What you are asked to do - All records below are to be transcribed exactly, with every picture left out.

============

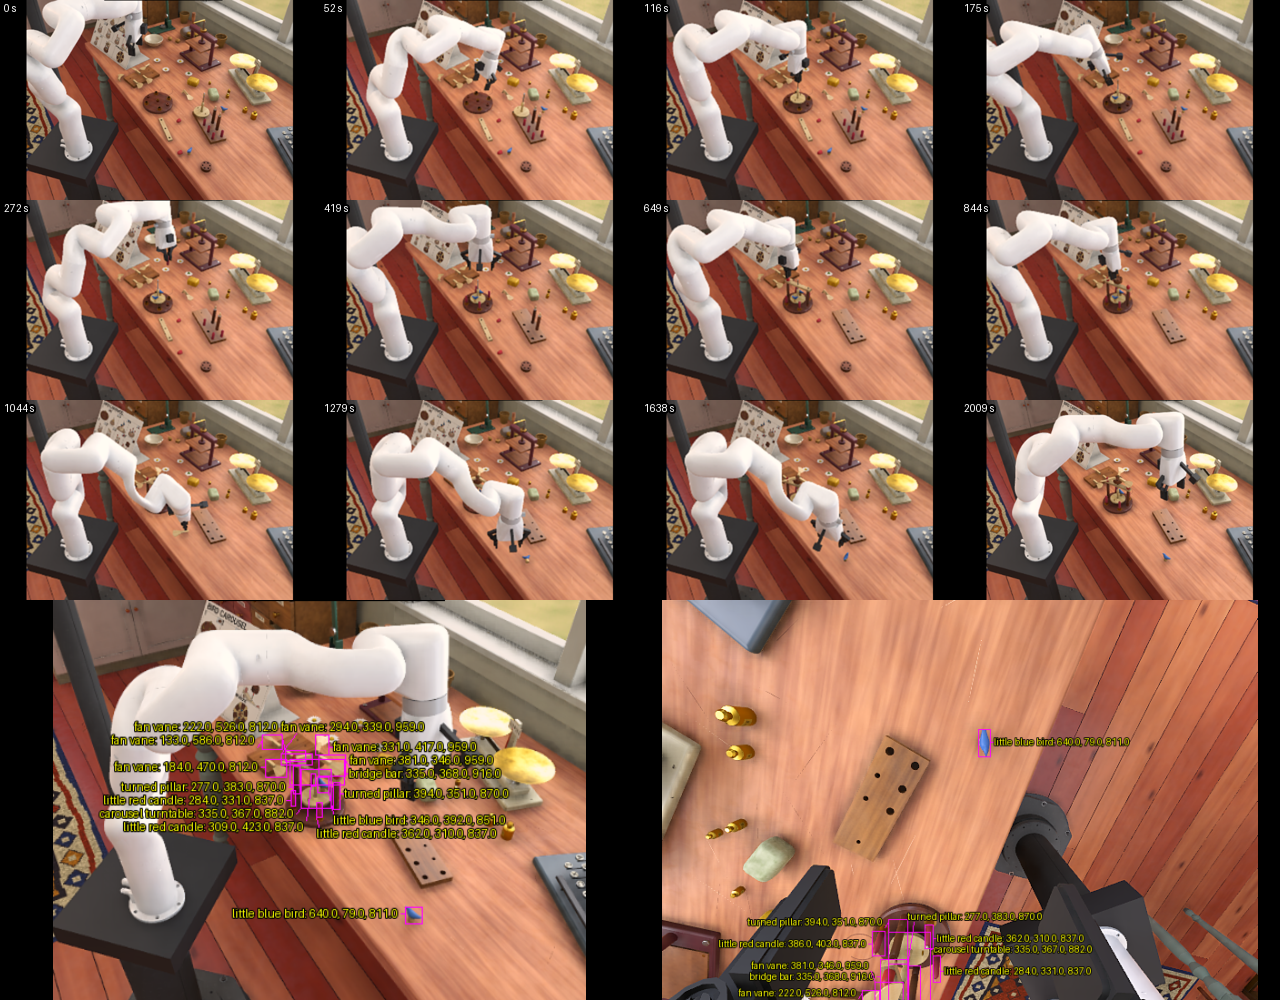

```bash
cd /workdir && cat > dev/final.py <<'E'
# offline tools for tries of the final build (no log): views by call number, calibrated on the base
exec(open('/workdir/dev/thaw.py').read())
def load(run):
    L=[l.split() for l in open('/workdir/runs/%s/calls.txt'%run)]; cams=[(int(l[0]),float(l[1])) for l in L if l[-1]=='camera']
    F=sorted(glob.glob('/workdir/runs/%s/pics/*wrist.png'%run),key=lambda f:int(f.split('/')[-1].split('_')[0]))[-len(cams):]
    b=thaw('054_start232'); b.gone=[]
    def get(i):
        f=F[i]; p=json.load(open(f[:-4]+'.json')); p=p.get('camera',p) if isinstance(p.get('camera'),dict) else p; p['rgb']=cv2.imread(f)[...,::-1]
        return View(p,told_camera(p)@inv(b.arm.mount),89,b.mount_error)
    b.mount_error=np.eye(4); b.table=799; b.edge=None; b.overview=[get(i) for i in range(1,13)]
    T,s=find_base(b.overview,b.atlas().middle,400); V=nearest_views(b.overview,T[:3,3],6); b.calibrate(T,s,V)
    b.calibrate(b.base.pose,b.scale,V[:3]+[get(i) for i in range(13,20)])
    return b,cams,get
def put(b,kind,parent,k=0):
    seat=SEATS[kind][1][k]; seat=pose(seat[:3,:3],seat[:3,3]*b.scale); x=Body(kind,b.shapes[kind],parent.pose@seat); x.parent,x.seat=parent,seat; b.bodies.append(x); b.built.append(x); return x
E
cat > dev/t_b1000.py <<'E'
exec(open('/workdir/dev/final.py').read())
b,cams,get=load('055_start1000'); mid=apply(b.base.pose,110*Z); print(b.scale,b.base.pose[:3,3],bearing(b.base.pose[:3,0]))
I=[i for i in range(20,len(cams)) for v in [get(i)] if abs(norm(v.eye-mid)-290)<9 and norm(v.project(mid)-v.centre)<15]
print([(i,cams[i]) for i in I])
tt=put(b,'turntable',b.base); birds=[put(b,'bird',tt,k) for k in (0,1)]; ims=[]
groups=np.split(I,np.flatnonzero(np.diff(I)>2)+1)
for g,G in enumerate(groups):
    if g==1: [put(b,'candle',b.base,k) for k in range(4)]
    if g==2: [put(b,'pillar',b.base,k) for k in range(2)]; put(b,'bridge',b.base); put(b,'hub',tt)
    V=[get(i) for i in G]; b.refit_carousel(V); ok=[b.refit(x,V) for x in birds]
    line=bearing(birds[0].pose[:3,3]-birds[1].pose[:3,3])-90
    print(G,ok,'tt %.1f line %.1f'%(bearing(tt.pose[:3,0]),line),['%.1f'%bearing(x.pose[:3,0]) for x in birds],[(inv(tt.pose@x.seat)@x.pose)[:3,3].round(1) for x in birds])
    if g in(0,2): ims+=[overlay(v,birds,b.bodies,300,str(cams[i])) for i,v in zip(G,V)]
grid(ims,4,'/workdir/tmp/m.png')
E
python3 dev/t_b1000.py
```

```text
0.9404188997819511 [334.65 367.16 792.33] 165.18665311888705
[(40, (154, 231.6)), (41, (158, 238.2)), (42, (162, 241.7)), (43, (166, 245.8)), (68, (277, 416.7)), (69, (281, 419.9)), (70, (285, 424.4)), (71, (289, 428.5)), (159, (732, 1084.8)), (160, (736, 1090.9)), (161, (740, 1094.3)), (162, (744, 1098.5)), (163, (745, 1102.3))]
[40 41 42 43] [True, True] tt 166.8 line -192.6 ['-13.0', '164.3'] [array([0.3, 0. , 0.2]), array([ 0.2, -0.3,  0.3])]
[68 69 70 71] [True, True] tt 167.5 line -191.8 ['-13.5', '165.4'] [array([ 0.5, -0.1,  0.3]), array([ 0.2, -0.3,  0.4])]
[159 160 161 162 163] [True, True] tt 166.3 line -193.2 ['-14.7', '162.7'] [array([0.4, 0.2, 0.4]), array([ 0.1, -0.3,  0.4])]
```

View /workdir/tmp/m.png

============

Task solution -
```bash
cd /workdir && cat > dev/final.py <<'E'
# offline tools for tries of the final build (no log): views by call number, calibrated on the base
exec(open('/workdir/dev/thaw.py').read())
def load(run):
    L=[l.split() for l in open('/workdir/runs/%s/calls.txt'%run)]; cams=[(int(l[0]),float(l[1])) for l in L if l[-1]=='camera']
    F=sorted(glob.glob('/workdir/runs/%s/pics/*wrist.png'%run),key=lambda f:int(f.split('/')[-1].split('_')[0]))[-len(cams):]
    b=thaw('054_start232'); b.gone=[]
    def get(i):
        f=F[i]; p=json.load(open(f[:-4]+'.json')); p=p.get('camera',p) if isinstance(p.get('camera'),dict) else p; p['rgb']=cv2.imread(f)[...,::-1]
        return View(p,told_camera(p)@inv(b.arm.mount),89,b.mount_error)
    b.mount_error=np.eye(4); b.table=799; b.edge=None; b.overview=[get(i) for i in range(1,13)]
    T,s=find_base(b.overview,b.atlas().middle,400); V=nearest_views(b.overview,T[:3,3],6); b.calibrate(T,s,V)
    b.calibrate(b.base.pose,b.scale,V[:3]+[get(i) for i in range(13,20)])
    return b,cams,get
def put(b,kind,parent,k=0):
    seat=SEATS[kind][1][k]; seat=pose(seat[:3,:3],seat[:3,3]*b.scale); x=Body(kind,b.shapes[kind],parent.pose@seat); x.parent,x.seat=parent,seat; b.bodies.append(x); b.built.append(x); return x
E
cat > dev/t_b1000.py <<'E'
exec(open('/workdir/dev/final.py').read())
b,cams,get=load('055_start1000'); mid=apply(b.base.pose,110*Z); print(b.scale,b.base.pose[:3,3],bearing(b.base.pose[:3,0]))
I=[i for i in range(20,len(cams)) for v in [get(i)] if abs(norm(v.eye-mid)-290)<9 and norm(v.project(mid)-v.centre)<15]
print([(i,cams[i]) for i in I])
tt=put(b,'turntable',b.base); birds=[put(b,'bird',tt,k) for k in (0,1)]; ims=[]
groups=np.split(I,np.flatnonzero(np.diff(I)>2)+1)
for g,G in enumerate(groups):
    if g==1: [put(b,'candle',b.base,k) for k in range(4)]
    if g==2: [put(b,'pillar',b.base,k) for k in range(2)]; put(b,'bridge',b.base); put(b,'hub',tt)
    V=[get(i) for i in G]; b.refit_carousel(V); ok=[b.refit(x,V) for x in birds]
    line=bearing(birds[0].pose[:3,3]-birds[1].pose[:3,3])-90
    print(G,ok,'tt %.1f line %.1f'%(bearing(tt.pose[:3,0]),line),['%.1f'%bearing(x.pose[:3,0]) for x in birds],[(inv(tt.pose@x.seat)@x.pose)[:3,3].round(1) for x in birds])
    if g in(0,2): ims+=[overlay(v,birds,b.bodies,300,str(cams[i])) for i,v in zip(G,V)]
grid(ims,4,'/workdir/tmp/m.png')
E
python3 dev/t_b1000.py
```

```text
0.9404188997819511 [334.65 367.16 792.33] 165.18665311888705
[(40, (154, 231.6)), (41, (158, 238.2)), (42, (162, 241.7)), (43, (166, 245.8)), (68, (277, 416.7)), (69, (281, 419.9)), (70, (285, 424.4)), (71, (289, 428.5)), (159, (732, 1084.8)), (160, (736, 1090.9)), (161, (740, 1094.3)), (162, (744, 1098.5)), (163, (745, 1102.3))]
[40 41 42 43] [True, True] tt 166.8 line -192.6 ['-13.0', '164.3'] [array([0.3, 0. , 0.2]), array([ 0.2, -0.3,  0.3])]
[68 69 70 71] [True, True] tt 167.5 line -191.8 ['-13.5', '165.4'] [array([ 0.5, -0.1,  0.3]), array([ 0.2, -0.3,  0.4])]
[159 160 161 162 163] [True, True] tt 166.3 line -193.2 ['-14.7', '162.7'] [array([0.4, 0.2, 0.4]), array([ 0.1, -0.3,  0.4])]
```

View /workdir/tmp/m.png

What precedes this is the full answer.